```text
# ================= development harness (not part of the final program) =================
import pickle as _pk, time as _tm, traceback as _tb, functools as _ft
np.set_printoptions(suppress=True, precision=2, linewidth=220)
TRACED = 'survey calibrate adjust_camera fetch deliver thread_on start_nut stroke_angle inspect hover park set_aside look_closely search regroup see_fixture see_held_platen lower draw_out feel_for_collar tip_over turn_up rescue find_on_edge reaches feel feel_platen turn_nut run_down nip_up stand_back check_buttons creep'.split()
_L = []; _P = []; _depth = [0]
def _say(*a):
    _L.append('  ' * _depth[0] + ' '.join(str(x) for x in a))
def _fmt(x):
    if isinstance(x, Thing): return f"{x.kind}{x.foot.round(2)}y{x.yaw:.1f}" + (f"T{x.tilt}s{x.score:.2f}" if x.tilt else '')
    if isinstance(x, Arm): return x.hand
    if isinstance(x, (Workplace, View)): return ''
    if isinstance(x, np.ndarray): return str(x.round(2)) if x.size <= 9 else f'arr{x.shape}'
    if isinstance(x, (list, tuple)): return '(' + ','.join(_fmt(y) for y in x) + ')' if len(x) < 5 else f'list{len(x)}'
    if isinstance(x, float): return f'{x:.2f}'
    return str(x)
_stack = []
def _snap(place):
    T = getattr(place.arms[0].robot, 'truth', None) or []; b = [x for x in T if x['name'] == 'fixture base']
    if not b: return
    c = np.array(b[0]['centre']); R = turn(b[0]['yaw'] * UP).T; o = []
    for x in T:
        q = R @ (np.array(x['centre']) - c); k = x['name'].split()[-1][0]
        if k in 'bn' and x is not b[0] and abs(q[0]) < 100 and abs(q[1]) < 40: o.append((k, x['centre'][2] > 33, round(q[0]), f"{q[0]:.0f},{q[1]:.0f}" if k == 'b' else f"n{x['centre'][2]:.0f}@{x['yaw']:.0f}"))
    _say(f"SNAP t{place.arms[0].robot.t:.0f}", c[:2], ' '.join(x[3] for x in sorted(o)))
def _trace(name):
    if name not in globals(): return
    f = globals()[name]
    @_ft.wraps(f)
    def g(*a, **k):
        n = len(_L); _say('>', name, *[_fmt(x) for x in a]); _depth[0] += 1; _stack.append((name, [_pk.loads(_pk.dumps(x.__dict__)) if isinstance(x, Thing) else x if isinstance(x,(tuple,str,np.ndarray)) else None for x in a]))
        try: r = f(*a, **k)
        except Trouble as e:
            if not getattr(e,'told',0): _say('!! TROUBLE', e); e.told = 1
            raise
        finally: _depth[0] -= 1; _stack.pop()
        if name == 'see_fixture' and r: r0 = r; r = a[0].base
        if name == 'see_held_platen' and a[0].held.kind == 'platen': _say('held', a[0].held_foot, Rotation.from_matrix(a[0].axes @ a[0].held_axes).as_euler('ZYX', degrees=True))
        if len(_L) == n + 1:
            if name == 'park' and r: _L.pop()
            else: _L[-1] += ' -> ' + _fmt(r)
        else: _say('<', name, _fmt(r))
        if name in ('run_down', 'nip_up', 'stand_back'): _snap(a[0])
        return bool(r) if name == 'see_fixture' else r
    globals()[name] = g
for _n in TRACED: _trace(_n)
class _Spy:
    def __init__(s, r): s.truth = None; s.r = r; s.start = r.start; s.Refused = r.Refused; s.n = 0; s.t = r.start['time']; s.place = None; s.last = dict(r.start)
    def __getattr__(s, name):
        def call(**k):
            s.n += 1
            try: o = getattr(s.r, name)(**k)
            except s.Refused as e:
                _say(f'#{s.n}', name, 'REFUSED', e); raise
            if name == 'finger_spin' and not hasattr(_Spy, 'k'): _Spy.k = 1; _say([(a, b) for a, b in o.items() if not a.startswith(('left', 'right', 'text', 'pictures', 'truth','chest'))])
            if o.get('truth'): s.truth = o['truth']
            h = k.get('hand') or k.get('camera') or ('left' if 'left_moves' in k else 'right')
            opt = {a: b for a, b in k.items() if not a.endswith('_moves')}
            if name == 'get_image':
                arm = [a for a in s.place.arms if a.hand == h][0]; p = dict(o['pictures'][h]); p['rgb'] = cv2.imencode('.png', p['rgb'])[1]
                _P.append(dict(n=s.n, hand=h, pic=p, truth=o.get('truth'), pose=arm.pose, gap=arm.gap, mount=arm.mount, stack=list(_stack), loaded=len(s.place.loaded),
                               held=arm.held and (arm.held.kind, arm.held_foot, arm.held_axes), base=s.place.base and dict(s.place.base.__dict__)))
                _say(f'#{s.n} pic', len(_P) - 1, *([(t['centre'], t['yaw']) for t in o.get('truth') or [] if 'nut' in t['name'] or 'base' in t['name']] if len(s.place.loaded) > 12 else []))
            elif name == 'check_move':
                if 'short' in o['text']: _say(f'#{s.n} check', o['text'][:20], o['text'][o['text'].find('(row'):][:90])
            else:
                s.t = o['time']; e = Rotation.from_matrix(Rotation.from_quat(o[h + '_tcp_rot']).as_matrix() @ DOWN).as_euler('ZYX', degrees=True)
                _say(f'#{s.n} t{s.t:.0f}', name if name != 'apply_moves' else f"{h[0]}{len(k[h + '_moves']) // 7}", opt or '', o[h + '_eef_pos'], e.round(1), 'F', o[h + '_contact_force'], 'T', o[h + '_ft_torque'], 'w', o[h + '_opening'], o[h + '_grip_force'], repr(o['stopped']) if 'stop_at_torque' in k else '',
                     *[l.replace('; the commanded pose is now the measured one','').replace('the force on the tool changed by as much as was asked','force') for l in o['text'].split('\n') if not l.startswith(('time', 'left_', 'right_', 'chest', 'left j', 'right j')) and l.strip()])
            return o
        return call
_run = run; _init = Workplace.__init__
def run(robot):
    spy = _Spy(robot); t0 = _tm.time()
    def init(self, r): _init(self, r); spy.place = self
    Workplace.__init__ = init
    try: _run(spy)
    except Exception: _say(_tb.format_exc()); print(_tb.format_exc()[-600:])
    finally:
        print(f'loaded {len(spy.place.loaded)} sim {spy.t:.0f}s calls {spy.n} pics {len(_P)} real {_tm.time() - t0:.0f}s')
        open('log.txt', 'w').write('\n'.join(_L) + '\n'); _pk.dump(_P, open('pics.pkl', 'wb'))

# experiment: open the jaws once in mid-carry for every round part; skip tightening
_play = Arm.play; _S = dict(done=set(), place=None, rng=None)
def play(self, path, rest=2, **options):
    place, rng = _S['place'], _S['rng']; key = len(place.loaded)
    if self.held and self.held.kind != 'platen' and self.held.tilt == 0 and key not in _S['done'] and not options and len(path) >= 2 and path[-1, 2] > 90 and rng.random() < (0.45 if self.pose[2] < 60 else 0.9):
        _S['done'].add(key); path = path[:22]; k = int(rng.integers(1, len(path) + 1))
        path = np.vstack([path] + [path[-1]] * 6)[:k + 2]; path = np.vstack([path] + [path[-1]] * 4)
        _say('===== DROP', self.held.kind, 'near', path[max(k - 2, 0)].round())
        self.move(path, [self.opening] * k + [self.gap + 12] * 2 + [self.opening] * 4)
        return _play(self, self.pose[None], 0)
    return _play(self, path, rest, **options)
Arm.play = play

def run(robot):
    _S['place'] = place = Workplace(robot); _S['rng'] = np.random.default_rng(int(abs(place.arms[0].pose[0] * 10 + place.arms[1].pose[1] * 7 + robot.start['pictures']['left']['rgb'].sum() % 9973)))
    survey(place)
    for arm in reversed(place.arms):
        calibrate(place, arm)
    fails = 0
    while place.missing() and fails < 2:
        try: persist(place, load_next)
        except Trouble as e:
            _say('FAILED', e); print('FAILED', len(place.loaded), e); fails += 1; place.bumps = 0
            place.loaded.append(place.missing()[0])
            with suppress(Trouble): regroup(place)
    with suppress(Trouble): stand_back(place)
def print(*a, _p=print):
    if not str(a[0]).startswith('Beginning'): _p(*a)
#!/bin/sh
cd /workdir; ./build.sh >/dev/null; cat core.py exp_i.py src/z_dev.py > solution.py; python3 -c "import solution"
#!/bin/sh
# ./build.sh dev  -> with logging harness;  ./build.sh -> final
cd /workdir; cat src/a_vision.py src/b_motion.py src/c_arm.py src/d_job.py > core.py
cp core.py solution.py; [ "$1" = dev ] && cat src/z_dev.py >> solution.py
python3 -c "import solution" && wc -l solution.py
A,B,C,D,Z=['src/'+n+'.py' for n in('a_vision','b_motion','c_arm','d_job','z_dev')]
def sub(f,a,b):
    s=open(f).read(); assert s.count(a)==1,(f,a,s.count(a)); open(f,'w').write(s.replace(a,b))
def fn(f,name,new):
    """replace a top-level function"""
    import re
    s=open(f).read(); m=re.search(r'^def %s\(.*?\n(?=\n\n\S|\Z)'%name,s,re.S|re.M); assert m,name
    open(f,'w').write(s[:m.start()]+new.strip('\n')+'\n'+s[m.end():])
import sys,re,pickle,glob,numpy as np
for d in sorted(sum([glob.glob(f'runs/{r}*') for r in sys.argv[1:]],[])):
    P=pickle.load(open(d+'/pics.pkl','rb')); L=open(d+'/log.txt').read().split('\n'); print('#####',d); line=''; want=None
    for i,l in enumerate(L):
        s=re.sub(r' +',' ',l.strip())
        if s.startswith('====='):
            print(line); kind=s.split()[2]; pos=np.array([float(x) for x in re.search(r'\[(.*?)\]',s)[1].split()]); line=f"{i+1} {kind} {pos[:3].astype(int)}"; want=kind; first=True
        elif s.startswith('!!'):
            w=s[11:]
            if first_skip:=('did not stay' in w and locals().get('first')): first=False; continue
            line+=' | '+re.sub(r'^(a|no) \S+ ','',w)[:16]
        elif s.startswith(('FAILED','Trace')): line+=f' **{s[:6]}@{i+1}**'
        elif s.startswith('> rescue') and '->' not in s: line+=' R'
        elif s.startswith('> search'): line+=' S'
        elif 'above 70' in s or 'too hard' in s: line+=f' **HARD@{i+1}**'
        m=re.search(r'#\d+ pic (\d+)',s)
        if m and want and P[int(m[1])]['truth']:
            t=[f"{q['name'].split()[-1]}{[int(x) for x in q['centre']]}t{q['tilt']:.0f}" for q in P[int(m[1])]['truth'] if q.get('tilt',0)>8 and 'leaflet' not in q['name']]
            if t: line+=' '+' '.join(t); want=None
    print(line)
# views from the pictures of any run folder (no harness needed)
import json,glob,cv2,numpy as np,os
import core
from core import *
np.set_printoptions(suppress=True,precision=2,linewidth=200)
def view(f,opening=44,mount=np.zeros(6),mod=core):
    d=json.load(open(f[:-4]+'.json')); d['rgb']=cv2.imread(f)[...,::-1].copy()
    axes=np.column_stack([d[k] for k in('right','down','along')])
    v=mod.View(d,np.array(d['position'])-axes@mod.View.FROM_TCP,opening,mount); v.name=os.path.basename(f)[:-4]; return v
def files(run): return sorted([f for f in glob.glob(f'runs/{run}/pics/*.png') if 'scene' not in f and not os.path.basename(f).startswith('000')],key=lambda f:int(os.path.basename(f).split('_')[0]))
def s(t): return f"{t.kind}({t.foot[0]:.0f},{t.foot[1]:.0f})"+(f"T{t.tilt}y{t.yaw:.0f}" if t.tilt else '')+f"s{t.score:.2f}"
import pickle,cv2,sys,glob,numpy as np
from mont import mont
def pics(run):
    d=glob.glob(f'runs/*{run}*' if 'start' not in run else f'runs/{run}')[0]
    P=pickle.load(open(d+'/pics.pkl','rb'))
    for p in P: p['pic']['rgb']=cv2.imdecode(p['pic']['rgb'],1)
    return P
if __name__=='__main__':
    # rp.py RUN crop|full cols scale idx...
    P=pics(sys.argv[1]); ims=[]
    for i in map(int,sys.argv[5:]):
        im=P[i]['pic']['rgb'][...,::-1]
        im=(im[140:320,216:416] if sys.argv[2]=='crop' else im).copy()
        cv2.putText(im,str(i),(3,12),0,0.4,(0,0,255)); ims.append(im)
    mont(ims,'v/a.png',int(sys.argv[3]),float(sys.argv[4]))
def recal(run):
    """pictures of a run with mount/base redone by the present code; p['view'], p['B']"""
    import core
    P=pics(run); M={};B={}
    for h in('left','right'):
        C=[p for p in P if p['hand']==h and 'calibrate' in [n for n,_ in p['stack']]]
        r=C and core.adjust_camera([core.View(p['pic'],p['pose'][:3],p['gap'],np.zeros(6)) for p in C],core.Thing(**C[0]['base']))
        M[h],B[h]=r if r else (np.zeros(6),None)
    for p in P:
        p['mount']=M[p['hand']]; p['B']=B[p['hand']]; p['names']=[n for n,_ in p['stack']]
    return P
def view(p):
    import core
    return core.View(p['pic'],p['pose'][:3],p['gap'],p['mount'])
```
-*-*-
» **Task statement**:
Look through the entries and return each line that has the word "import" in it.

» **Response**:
import pickle as _pk, time as _tm, traceback as _tb, functools as _ft
cd /workdir; ./build.sh >/dev/null; cat core.py exp_i.py src/z_dev.py > solution.py; python3 -c "import solution"
python3 -c "import solution" && wc -l solution.py
    import re
import sys,re,pickle,glob,numpy as np
import json,glob,cv2,numpy as np,os
import core
from core import *
import pickle,cv2,sys,glob,numpy as np
from mont import mont
    import core
    import core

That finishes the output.